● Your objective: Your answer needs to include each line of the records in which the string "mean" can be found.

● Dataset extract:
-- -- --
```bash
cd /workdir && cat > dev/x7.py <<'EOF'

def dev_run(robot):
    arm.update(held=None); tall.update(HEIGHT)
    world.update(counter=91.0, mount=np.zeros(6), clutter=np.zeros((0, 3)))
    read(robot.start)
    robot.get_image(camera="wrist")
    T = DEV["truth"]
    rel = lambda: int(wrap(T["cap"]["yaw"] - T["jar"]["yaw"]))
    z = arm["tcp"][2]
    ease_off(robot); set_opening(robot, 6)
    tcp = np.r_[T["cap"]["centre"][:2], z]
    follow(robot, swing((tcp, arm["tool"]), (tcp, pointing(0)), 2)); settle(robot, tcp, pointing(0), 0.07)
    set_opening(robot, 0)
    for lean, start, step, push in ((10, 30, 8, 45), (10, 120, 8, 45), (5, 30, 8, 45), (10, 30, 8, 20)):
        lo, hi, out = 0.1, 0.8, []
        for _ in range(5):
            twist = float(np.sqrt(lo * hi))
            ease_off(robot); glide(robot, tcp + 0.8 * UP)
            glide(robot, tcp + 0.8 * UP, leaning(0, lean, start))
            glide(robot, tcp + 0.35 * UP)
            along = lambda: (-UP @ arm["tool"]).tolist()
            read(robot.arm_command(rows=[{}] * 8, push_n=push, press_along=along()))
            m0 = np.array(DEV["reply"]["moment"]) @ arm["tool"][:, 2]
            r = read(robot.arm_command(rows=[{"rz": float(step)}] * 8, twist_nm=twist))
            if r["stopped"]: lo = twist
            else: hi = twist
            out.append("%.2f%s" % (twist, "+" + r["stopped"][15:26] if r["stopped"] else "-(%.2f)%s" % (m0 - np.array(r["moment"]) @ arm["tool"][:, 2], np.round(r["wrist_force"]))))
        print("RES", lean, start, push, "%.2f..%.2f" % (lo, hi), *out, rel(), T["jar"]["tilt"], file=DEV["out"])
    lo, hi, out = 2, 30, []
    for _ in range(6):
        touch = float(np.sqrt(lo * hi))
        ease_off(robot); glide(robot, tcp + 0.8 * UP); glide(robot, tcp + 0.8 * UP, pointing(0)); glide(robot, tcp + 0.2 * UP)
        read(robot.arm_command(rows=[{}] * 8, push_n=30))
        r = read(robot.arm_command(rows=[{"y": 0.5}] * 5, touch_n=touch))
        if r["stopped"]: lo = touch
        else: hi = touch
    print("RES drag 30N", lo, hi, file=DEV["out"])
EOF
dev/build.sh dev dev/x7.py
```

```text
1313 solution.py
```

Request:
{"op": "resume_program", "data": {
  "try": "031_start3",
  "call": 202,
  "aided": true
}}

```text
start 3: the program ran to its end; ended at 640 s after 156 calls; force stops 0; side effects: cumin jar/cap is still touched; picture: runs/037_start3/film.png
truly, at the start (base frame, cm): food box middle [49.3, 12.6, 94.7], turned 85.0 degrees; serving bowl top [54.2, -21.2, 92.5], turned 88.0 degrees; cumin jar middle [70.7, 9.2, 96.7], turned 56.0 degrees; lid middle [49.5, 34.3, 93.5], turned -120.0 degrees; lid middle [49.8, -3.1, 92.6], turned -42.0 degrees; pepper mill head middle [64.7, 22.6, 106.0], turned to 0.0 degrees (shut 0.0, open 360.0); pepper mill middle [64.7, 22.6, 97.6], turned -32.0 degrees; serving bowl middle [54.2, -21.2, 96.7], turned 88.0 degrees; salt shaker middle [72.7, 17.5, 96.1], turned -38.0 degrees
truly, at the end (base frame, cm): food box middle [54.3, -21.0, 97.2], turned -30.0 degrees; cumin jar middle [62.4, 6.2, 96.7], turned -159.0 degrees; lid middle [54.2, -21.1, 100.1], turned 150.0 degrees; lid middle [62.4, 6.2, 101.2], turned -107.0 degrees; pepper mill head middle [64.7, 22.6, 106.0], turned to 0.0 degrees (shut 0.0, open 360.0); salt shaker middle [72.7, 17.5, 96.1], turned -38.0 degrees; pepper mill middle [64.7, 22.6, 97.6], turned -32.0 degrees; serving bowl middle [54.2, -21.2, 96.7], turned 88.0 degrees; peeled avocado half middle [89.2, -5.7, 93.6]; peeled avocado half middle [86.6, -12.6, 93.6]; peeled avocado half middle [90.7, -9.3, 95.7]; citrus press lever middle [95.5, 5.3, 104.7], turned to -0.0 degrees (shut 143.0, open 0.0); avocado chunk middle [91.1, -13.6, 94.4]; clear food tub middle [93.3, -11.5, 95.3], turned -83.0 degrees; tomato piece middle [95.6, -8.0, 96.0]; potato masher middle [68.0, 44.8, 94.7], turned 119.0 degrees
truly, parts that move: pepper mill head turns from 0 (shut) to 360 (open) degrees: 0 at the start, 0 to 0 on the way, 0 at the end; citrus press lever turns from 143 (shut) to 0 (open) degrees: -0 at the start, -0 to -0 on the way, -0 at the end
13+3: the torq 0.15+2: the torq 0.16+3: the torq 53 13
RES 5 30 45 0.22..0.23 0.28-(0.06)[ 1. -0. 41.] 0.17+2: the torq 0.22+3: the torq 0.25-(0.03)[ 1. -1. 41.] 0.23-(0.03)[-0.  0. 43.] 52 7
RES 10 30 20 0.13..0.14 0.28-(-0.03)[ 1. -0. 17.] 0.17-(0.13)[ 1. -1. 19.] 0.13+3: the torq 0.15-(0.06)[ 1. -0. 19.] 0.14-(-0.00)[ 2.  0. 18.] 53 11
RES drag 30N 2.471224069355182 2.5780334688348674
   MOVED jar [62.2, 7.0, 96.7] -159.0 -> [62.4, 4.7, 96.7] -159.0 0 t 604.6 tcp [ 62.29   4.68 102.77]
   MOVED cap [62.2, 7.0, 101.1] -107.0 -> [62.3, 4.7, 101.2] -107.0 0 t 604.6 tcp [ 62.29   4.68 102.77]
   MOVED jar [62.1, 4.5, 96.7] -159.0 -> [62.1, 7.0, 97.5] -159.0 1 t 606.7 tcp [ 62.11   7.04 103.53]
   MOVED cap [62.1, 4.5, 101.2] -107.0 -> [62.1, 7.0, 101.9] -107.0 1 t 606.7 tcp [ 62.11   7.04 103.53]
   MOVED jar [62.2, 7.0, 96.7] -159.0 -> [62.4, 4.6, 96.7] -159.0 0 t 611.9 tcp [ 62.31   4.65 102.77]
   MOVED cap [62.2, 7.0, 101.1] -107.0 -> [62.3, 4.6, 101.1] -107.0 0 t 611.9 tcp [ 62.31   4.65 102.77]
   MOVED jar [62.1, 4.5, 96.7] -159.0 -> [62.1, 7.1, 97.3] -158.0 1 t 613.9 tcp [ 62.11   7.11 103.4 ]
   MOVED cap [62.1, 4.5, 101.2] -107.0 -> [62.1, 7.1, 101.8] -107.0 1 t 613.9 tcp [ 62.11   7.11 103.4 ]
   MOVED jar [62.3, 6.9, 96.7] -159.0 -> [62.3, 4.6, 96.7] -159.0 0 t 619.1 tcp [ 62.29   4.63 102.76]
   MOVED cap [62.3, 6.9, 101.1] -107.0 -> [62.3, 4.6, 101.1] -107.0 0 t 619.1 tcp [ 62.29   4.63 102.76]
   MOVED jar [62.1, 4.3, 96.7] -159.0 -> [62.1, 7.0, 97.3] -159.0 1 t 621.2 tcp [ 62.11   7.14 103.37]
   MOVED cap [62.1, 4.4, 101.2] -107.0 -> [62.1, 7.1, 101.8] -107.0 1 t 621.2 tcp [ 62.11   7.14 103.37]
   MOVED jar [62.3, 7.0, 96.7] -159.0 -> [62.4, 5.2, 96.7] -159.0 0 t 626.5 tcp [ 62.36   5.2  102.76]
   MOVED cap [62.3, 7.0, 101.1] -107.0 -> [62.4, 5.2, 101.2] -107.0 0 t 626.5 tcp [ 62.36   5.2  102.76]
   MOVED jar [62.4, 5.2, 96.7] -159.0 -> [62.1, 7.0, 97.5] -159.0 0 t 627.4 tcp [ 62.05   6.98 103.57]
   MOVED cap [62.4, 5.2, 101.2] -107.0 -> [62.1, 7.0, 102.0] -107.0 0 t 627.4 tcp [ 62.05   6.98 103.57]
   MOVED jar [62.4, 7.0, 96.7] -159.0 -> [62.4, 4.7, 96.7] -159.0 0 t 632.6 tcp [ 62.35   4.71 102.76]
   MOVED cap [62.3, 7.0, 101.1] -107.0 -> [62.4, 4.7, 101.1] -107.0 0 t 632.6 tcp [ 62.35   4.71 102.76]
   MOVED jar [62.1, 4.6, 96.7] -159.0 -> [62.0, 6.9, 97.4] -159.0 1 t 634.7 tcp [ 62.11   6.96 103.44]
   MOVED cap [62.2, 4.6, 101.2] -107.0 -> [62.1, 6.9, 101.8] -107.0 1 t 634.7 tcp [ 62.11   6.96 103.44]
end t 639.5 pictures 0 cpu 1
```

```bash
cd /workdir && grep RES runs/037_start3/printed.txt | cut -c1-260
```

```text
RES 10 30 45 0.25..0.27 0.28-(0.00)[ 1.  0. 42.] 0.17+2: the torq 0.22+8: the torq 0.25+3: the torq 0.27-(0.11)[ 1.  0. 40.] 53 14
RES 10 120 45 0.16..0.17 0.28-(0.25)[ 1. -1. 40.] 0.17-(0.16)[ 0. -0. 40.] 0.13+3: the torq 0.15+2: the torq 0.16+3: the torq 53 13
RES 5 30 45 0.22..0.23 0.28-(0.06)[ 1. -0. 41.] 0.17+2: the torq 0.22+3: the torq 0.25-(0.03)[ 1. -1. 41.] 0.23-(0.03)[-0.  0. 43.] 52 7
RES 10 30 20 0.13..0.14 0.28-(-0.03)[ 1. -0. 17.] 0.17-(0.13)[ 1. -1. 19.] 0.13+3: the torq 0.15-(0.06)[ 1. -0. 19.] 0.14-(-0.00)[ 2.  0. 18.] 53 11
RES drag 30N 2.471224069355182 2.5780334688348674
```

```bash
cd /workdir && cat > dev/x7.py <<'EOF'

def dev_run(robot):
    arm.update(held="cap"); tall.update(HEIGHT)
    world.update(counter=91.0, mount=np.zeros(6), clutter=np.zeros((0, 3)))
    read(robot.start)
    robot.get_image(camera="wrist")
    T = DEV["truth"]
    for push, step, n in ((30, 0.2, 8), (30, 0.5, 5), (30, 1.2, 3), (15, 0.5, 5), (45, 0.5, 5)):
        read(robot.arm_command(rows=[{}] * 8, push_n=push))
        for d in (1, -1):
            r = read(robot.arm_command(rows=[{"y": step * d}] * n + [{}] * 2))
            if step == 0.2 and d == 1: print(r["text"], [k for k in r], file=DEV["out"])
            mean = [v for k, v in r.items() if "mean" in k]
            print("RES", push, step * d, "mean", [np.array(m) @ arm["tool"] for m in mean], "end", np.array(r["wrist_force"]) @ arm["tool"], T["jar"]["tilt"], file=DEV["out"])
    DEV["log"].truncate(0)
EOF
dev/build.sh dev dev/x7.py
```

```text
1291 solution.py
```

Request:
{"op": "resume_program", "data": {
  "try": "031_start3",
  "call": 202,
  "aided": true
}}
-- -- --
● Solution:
            mean = [v for k, v in r.items() if "mean" in k]
            print("RES", push, step * d, "mean", [np.array(m) @ arm["tool"] for m in mean], "end", np.array(r["wrist_force"]) @ arm["tool"], T["jar"]["tilt"], file=DEV["out"])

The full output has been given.